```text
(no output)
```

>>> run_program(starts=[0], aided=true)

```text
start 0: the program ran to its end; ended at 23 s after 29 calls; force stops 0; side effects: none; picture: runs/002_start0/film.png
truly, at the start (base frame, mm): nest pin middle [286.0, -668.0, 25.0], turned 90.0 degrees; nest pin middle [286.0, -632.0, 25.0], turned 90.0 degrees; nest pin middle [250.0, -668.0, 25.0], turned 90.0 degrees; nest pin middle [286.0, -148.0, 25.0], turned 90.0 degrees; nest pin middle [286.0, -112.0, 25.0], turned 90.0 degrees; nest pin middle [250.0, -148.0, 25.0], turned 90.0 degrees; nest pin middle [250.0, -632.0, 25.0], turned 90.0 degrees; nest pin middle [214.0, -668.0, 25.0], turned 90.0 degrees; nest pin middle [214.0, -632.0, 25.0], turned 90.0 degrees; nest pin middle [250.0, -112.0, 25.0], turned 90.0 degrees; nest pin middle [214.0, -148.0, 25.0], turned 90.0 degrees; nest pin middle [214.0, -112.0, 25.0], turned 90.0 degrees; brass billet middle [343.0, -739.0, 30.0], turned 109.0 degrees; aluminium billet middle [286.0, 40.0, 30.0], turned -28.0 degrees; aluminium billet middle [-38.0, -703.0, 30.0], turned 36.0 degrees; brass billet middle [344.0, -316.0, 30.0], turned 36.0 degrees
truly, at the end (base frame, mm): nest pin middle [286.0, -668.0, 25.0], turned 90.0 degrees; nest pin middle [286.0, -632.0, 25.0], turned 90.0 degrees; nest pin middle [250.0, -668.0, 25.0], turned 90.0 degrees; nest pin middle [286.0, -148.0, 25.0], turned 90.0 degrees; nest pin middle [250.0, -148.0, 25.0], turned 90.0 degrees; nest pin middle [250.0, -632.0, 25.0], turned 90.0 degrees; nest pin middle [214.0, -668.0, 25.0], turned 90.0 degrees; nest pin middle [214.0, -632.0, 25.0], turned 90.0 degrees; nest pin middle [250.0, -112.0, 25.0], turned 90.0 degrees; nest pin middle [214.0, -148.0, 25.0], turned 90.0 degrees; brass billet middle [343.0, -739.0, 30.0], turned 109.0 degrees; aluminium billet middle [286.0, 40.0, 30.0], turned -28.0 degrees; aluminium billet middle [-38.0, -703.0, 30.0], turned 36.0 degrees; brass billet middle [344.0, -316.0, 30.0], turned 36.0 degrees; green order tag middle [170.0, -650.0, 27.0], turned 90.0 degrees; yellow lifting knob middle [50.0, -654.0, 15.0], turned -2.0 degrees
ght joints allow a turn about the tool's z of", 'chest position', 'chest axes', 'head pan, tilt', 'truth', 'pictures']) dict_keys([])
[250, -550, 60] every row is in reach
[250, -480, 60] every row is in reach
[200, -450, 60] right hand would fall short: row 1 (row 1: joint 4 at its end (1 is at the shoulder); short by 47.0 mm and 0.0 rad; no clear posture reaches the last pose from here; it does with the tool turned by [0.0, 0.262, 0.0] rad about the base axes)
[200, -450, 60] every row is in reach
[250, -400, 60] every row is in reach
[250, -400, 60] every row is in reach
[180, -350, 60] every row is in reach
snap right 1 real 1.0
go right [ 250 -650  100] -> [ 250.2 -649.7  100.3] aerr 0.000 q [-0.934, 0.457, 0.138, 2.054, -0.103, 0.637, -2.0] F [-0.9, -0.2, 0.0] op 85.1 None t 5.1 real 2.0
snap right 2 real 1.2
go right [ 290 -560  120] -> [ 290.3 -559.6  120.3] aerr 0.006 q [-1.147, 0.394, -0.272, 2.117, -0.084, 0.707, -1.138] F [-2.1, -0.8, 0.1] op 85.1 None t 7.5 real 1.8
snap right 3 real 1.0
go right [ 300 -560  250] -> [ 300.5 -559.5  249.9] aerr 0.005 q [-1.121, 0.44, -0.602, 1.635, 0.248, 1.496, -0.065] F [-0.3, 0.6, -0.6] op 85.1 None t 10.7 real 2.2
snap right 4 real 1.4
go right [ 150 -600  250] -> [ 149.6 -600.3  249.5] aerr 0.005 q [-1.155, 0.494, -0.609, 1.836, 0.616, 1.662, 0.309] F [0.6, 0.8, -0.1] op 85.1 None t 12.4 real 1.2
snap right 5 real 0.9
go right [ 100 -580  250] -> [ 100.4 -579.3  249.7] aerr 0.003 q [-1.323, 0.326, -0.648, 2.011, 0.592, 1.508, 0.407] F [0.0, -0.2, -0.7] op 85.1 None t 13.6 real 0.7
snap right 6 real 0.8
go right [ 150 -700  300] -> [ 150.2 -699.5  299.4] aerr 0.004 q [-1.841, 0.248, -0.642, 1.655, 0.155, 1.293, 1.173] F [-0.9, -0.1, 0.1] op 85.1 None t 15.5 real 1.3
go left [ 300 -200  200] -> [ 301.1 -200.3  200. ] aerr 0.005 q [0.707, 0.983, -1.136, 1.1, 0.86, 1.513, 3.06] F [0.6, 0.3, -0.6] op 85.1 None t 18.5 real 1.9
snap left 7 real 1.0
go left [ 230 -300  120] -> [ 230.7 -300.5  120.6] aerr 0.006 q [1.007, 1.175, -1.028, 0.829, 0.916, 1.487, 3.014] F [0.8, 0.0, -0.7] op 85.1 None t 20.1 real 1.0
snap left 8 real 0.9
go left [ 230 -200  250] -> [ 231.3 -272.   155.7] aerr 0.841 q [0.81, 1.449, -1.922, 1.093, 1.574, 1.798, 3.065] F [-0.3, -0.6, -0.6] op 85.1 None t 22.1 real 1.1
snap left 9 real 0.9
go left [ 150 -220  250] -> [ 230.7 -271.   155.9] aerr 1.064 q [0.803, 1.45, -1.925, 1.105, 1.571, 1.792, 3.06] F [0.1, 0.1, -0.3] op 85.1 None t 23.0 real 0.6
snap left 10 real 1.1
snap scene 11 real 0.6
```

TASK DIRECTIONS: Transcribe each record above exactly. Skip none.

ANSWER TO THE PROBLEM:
```text
(no output)
```

>>> run_program(starts=[0], aided=true)

```text
start 0: the program ran to its end; ended at 23 s after 29 calls; force stops 0; side effects: none; picture: runs/002_start0/film.png
truly, at the start (base frame, mm): nest pin middle [286.0, -668.0, 25.0], turned 90.0 degrees; nest pin middle [286.0, -632.0, 25.0], turned 90.0 degrees; nest pin middle [250.0, -668.0, 25.0], turned 90.0 degrees; nest pin middle [286.0, -148.0, 25.0], turned 90.0 degrees; nest pin middle [286.0, -112.0, 25.0], turned 90.0 degrees; nest pin middle [250.0, -148.0, 25.0], turned 90.0 degrees; nest pin middle [250.0, -632.0, 25.0], turned 90.0 degrees; nest pin middle [214.0, -668.0, 25.0], turned 90.0 degrees; nest pin middle [214.0, -632.0, 25.0], turned 90.0 degrees; nest pin middle [250.0, -112.0, 25.0], turned 90.0 degrees; nest pin middle [214.0, -148.0, 25.0], turned 90.0 degrees; nest pin middle [214.0, -112.0, 25.0], turned 90.0 degrees; brass billet middle [343.0, -739.0, 30.0], turned 109.0 degrees; aluminium billet middle [286.0, 40.0, 30.0], turned -28.0 degrees; aluminium billet middle [-38.0, -703.0, 30.0], turned 36.0 degrees; brass billet middle [344.0, -316.0, 30.0], turned 36.0 degrees
truly, at the end (base frame, mm): nest pin middle [286.0, -668.0, 25.0], turned 90.0 degrees; nest pin middle [286.0, -632.0, 25.0], turned 90.0 degrees; nest pin middle [250.0, -668.0, 25.0], turned 90.0 degrees; nest pin middle [286.0, -148.0, 25.0], turned 90.0 degrees; nest pin middle [250.0, -148.0, 25.0], turned 90.0 degrees; nest pin middle [250.0, -632.0, 25.0], turned 90.0 degrees; nest pin middle [214.0, -668.0, 25.0], turned 90.0 degrees; nest pin middle [214.0, -632.0, 25.0], turned 90.0 degrees; nest pin middle [250.0, -112.0, 25.0], turned 90.0 degrees; nest pin middle [214.0, -148.0, 25.0], turned 90.0 degrees; brass billet middle [343.0, -739.0, 30.0], turned 109.0 degrees; aluminium billet middle [286.0, 40.0, 30.0], turned -28.0 degrees; aluminium billet middle [-38.0, -703.0, 30.0], turned 36.0 degrees; brass billet middle [344.0, -316.0, 30.0], turned 36.0 degrees; green order tag middle [170.0, -650.0, 27.0], turned 90.0 degrees; yellow lifting knob middle [50.0, -654.0, 15.0], turned -2.0 degrees
ght joints allow a turn about the tool's z of", 'chest position', 'chest axes', 'head pan, tilt', 'truth', 'pictures']) dict_keys([])
[250, -550, 60] every row is in reach
[250, -480, 60] every row is in reach
[200, -450, 60] right hand would fall short: row 1 (row 1: joint 4 at its end (1 is at the shoulder); short by 47.0 mm and 0.0 rad; no clear posture reaches the last pose from here; it does with the tool turned by [0.0, 0.262, 0.0] rad about the base axes)
[200, -450, 60] every row is in reach
[250, -400, 60] every row is in reach
[250, -400, 60] every row is in reach
[180, -350, 60] every row is in reach
snap right 1 real 1.0
go right [ 250 -650  100] -> [ 250.2 -649.7  100.3] aerr 0.000 q [-0.934, 0.457, 0.138, 2.054, -0.103, 0.637, -2.0] F [-0.9, -0.2, 0.0] op 85.1 None t 5.1 real 2.0
snap right 2 real 1.2
go right [ 290 -560  120] -> [ 290.3 -559.6  120.3] aerr 0.006 q [-1.147, 0.394, -0.272, 2.117, -0.084, 0.707, -1.138] F [-2.1, -0.8, 0.1] op 85.1 None t 7.5 real 1.8
snap right 3 real 1.0
go right [ 300 -560  250] -> [ 300.5 -559.5  249.9] aerr 0.005 q [-1.121, 0.44, -0.602, 1.635, 0.248, 1.496, -0.065] F [-0.3, 0.6, -0.6] op 85.1 None t 10.7 real 2.2
snap right 4 real 1.4
go right [ 150 -600  250] -> [ 149.6 -600.3  249.5] aerr 0.005 q [-1.155, 0.494, -0.609, 1.836, 0.616, 1.662, 0.309] F [0.6, 0.8, -0.1] op 85.1 None t 12.4 real 1.2
snap right 5 real 0.9
go right [ 100 -580  250] -> [ 100.4 -579.3  249.7] aerr 0.003 q [-1.323, 0.326, -0.648, 2.011, 0.592, 1.508, 0.407] F [0.0, -0.2, -0.7] op 85.1 None t 13.6 real 0.7
snap right 6 real 0.8
go right [ 150 -700  300] -> [ 150.2 -699.5  299.4] aerr 0.004 q [-1.841, 0.248, -0.642, 1.655, 0.155, 1.293, 1.173] F [-0.9, -0.1, 0.1] op 85.1 None t 15.5 real 1.3
go left [ 300 -200  200] -> [ 301.1 -200.3  200. ] aerr 0.005 q [0.707, 0.983, -1.136, 1.1, 0.86, 1.513, 3.06] F [0.6, 0.3, -0.6] op 85.1 None t 18.5 real 1.9
snap left 7 real 1.0
go left [ 230 -300  120] -> [ 230.7 -300.5  120.6] aerr 0.006 q [1.007, 1.175, -1.028, 0.829, 0.916, 1.487, 3.014] F [0.8, 0.0, -0.7] op 85.1 None t 20.1 real 1.0
snap left 8 real 0.9
go left [ 230 -200  250] -> [ 231.3 -272.   155.7] aerr 0.841 q [0.81, 1.449, -1.922, 1.093, 1.574, 1.798, 3.065] F [-0.3, -0.6, -0.6] op 85.1 None t 22.1 real 1.1
snap left 9 real 0.9
go left [ 150 -220  250] -> [ 230.7 -271.   155.9] aerr 1.064 q [0.803, 1.45, -1.925, 1.105, 1.571, 1.792, 3.06] F [0.1, 0.1, -0.3] op 85.1 None t 23.0 real 0.6
snap left 10 real 1.1
snap scene 11 real 0.6
```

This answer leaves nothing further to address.